The steps are as follows. One, confirm the distal location of the interstitial pregnancy. Two, inject vasopressin. Three, milk the pregnancy distally. Four, perform the salpingectomy. Five, ensure haemostasis. At any point, the surgeon must be prepared for rupture of the pregnancy and possible need to change operative plans, which may include laparoscopic suturing of the myometrium to achieve haemostasis.
Step one, confirm the distal location of the IEP. It can be difficult, even on pre-operative imaging, to distinguish a proximal tubal ectopic pregnancy from a distal IEP. When the myometrium is distended around the most proximal portion of the fallopian tube, as you can see here, then the retrograde milking technique can be considered. Step two, inject vasopressin into the myometrium for enhanced haemostasis.
A dilution of 20 units of vasopressin in 100 cc of normal saline is used to facilitate redosing of vasopressin without exceeding the safe threshold of 12 pressor units. Step three, perform the retrograde milking technique. The pregnancy is carefully and gradually milked into the tubal ampulla in a sweeping motion, using the second hand as a backstop to prevent the pregnancy from re-entering the interstitium. Flat atraumatic blunt gaspers are used to reduce the risk of rupture.
Notice how the pregnancy tissue advances farther and farther into the tubule ampulla as the milking is continued. Step four, perform the salpingectomy. Beginning at the cornual end, the milking technique is repeated to ensure the pregnancy remains contained within the ampulla. We then proceed with salpingectomy. Here, we use a blunt-tipped bipolar sealing device to desiccate and cut across the highly vascular cornual aspect of the tube, using additional milking as needed.
As you can see, additional haemostasis is required as we desiccate through this area of dense vasculature. We ultimately enter the mesosalpinx, where the remainder of the salpingectomy can be performed with ease in the usual fashion, until the fimbria ovarica is reached, taking care to avoid the infundibulopelvic ligament. Step five, ensure haemostasis and examine the tubal stump. The pelvis is copiously irrigated, haemostasis is ensured and the tubal stump is examined to ensure the myometrium is intact and no suturing is required.

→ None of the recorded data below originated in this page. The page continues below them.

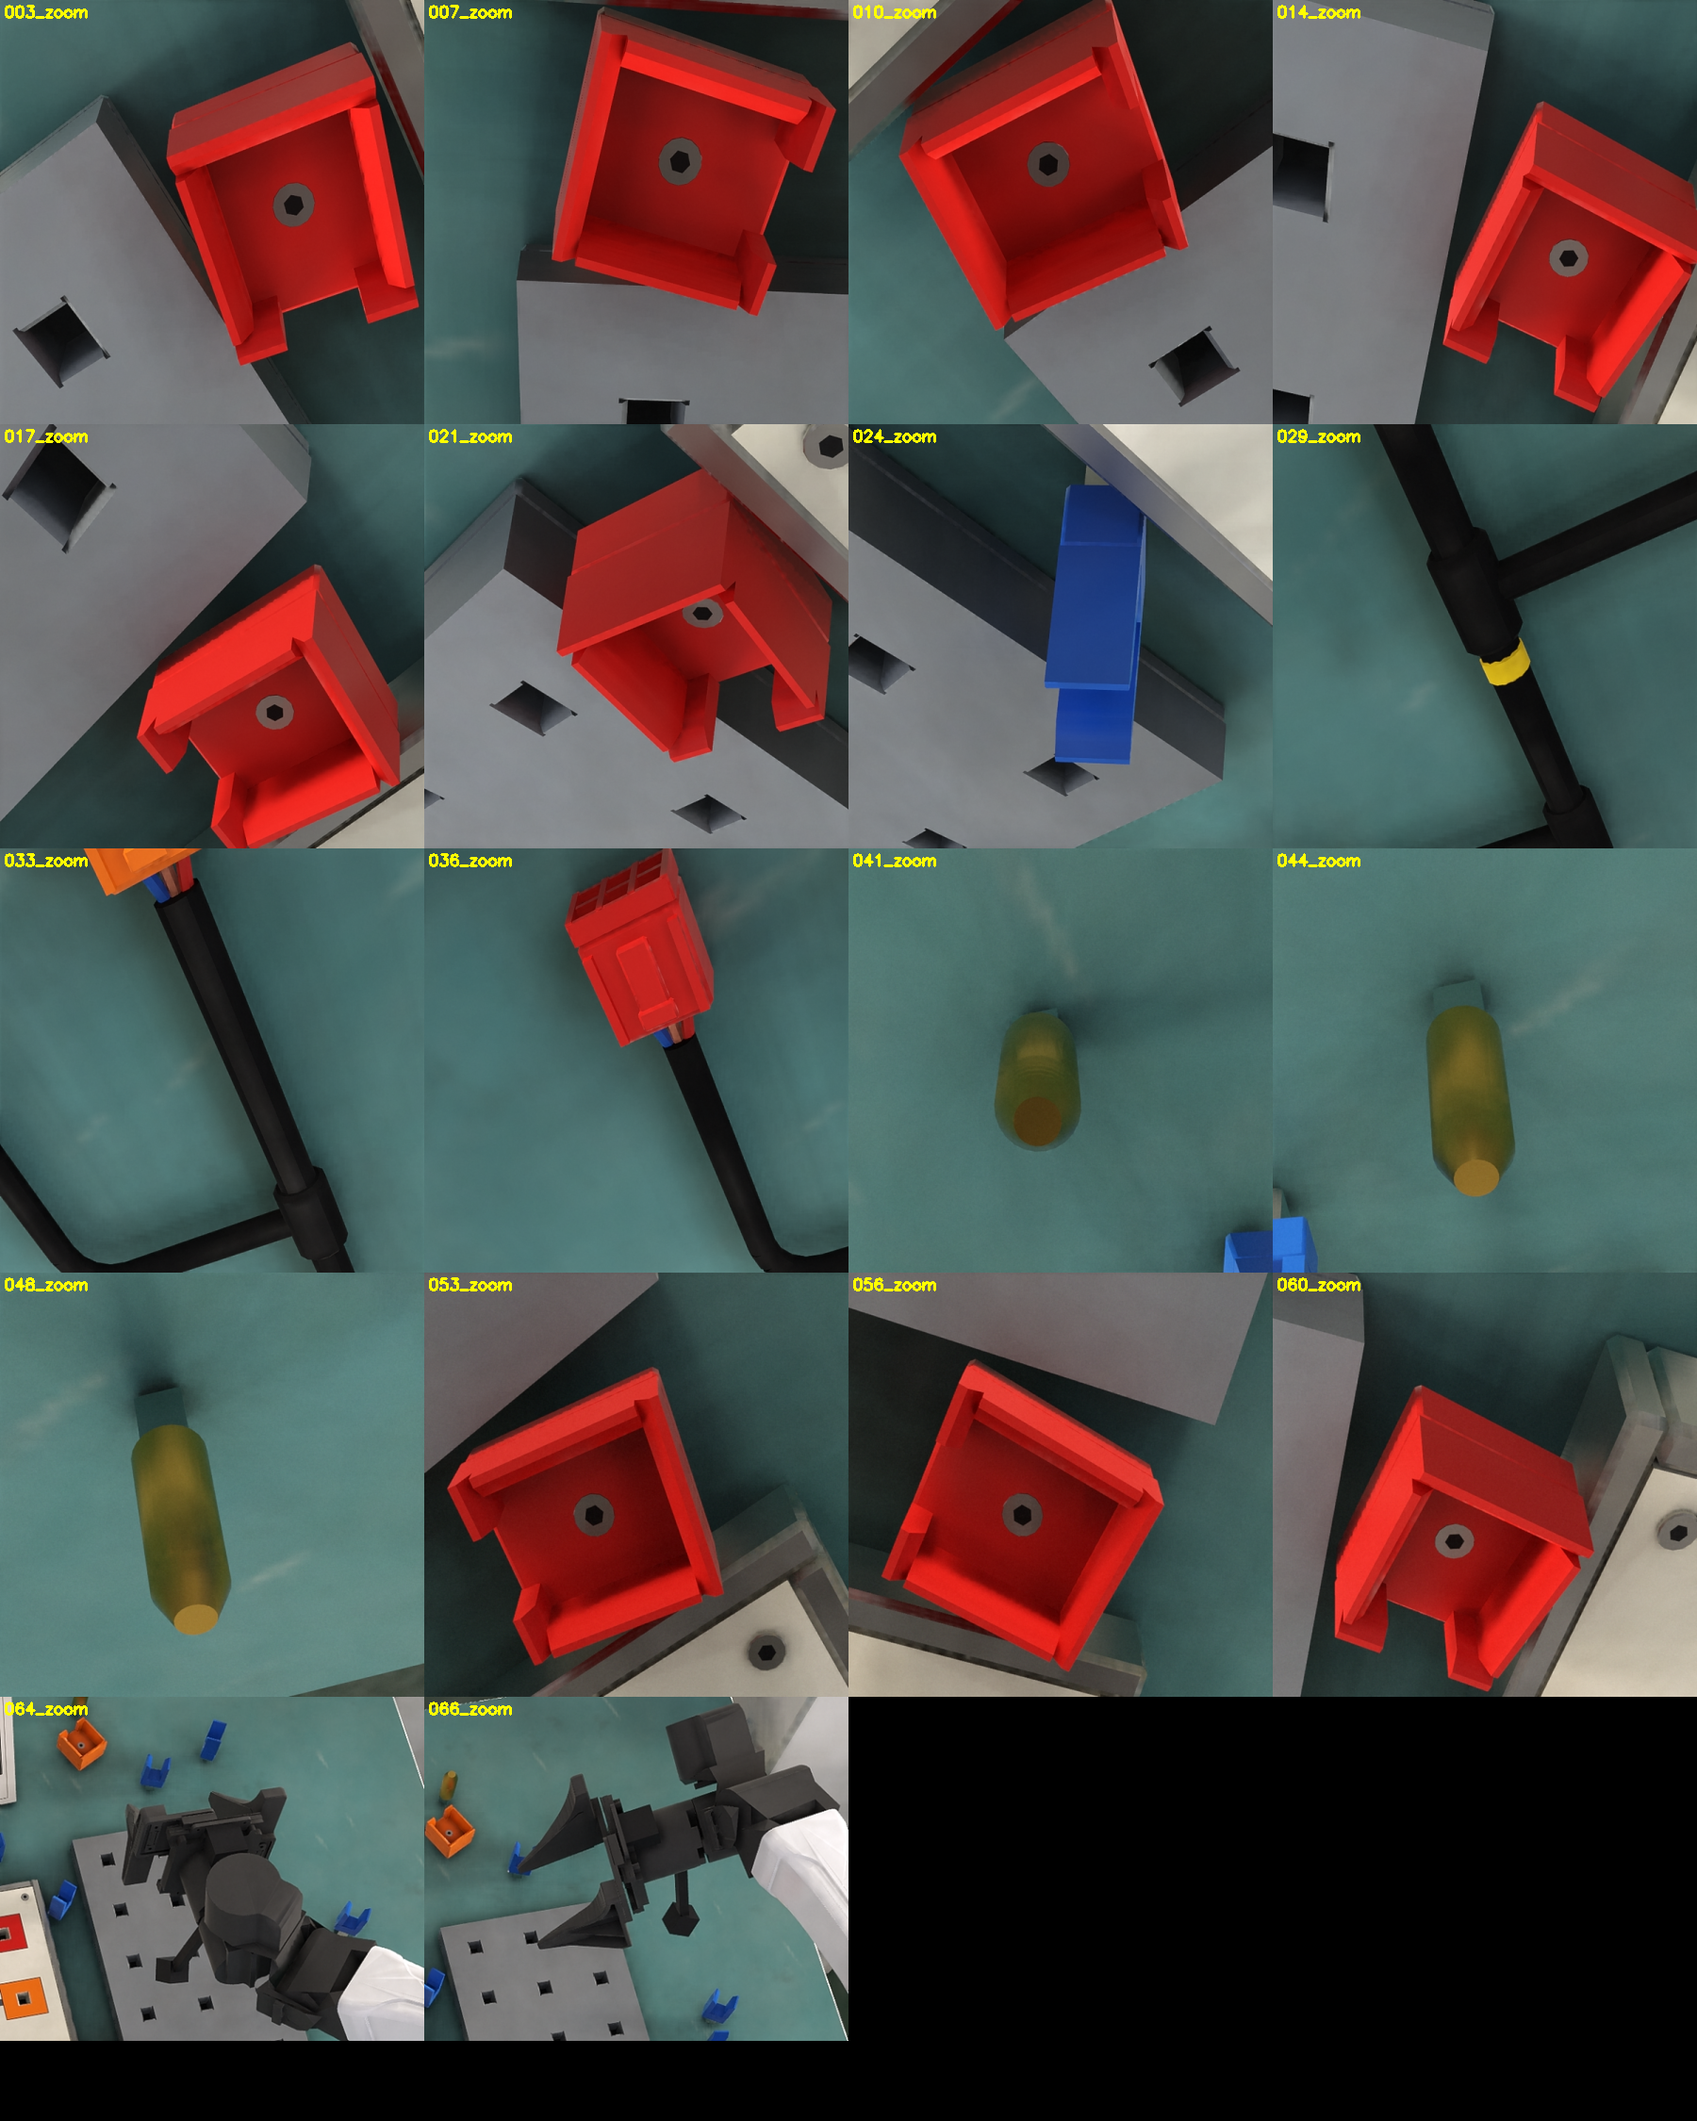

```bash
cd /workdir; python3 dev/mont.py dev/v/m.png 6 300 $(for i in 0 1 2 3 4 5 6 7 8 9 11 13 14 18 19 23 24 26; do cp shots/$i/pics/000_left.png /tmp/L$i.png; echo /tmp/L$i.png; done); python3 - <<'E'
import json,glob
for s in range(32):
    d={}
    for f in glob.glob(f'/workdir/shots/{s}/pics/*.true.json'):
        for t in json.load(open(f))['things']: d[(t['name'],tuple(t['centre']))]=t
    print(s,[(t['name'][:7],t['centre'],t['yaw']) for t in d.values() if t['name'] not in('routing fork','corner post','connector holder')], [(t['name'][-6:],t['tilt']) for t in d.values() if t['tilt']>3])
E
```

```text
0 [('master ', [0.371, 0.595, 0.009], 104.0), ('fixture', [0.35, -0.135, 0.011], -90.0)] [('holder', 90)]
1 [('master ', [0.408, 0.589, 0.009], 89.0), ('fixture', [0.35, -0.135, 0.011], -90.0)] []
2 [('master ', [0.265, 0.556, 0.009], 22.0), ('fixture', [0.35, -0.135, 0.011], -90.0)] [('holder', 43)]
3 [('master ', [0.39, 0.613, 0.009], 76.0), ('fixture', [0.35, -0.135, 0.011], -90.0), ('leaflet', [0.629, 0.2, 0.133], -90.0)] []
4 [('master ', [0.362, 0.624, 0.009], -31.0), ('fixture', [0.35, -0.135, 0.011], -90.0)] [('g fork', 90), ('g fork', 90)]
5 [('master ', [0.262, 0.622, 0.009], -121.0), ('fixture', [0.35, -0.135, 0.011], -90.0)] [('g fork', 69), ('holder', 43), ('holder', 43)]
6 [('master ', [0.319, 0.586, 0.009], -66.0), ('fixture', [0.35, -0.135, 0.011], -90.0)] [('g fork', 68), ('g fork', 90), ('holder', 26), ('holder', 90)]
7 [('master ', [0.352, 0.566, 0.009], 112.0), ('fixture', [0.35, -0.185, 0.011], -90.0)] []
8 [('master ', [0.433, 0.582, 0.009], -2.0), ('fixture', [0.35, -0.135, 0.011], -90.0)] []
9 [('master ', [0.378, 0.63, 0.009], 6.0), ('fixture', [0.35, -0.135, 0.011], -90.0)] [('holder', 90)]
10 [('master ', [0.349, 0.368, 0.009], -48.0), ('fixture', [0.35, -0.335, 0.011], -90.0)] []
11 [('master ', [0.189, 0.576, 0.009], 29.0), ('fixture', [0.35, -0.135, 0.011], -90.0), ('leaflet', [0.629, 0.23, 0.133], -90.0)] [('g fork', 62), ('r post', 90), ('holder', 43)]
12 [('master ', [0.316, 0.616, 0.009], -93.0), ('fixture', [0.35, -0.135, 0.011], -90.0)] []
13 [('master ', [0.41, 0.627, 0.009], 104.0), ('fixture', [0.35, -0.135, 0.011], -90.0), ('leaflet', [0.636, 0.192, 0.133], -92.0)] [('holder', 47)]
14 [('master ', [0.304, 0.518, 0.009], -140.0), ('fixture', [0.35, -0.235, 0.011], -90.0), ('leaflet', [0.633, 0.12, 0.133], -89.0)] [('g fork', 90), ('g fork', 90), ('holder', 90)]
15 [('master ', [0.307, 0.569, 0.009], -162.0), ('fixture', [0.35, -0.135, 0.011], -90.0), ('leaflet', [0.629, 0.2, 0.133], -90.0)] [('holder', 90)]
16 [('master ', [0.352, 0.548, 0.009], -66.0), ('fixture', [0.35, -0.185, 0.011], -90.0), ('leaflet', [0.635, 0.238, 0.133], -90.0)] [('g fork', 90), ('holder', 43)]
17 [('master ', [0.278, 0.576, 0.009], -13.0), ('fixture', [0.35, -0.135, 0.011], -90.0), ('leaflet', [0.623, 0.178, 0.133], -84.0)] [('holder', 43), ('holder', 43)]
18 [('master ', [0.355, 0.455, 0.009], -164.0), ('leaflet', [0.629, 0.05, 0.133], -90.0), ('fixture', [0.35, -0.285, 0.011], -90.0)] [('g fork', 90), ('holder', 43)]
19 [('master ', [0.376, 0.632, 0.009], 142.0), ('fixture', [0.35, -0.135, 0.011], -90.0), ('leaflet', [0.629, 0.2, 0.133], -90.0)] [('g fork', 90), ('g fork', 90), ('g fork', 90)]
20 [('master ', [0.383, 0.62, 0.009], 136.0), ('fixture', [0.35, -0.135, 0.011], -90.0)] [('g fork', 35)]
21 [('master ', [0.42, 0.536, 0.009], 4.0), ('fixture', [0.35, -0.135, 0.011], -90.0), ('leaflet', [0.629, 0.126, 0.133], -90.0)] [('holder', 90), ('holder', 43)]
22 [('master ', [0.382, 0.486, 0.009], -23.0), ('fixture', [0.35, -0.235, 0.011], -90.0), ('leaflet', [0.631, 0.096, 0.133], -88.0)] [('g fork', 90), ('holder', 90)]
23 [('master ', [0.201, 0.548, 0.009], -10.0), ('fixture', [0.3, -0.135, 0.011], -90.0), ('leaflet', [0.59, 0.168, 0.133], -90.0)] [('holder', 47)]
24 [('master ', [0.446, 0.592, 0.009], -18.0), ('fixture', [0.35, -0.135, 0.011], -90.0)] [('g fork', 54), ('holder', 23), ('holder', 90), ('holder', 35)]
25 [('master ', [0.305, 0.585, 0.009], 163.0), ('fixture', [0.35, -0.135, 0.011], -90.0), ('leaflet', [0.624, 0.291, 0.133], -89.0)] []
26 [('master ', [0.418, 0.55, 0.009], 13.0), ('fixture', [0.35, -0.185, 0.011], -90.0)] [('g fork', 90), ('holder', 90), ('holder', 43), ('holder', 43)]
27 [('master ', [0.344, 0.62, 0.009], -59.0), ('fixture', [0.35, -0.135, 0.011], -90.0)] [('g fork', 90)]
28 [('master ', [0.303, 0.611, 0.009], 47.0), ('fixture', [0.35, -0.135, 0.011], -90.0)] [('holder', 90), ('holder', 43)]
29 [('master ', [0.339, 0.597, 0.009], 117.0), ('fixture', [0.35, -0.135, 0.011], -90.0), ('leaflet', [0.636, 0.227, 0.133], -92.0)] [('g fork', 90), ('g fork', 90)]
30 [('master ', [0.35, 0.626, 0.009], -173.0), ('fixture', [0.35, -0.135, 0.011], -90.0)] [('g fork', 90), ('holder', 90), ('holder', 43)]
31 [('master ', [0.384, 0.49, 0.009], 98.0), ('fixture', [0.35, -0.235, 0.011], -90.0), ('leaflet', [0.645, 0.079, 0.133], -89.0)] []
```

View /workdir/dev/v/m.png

The specimen is then removed in a bag. The procedure is now complete. The patient had an uncomplicated recovery and was discharged home from the post-operative care unit following her procedure. Pathology confirmed an ectopic pregnancy. Beta-HCGs were followed weekly until negative. For patients undergoing a salpingectomy for IEP using the retrograde milking technique, we recommend trending beta-HCGs weekly to ensure no retained products of conception remain in the interstitium.
Although, theoretically, this technique does not breach the myometrium, patients should be counselled about the lack of evidence regarding risk of uterine rupture during trial of labour after salpingectomy with this technique. They should also be counselled regarding increased risk of ectopic pregnancy in the future and need for early pregnancy ultrasound to confirm intrauterine gestation. In conclusion, distal IEPs may be safely and effectively managed with the laparoscopic retrograde milking technique, followed by routine salpingectomy.
Surgeon skill remains paramount to the surgical management of IEPs due to the risk of intraoperative rupture. Providers performing the milking technique should be prepared to urgently convert the procedure to a cornuostomy or wedge resection and be comfortable with laparoscopic suturing.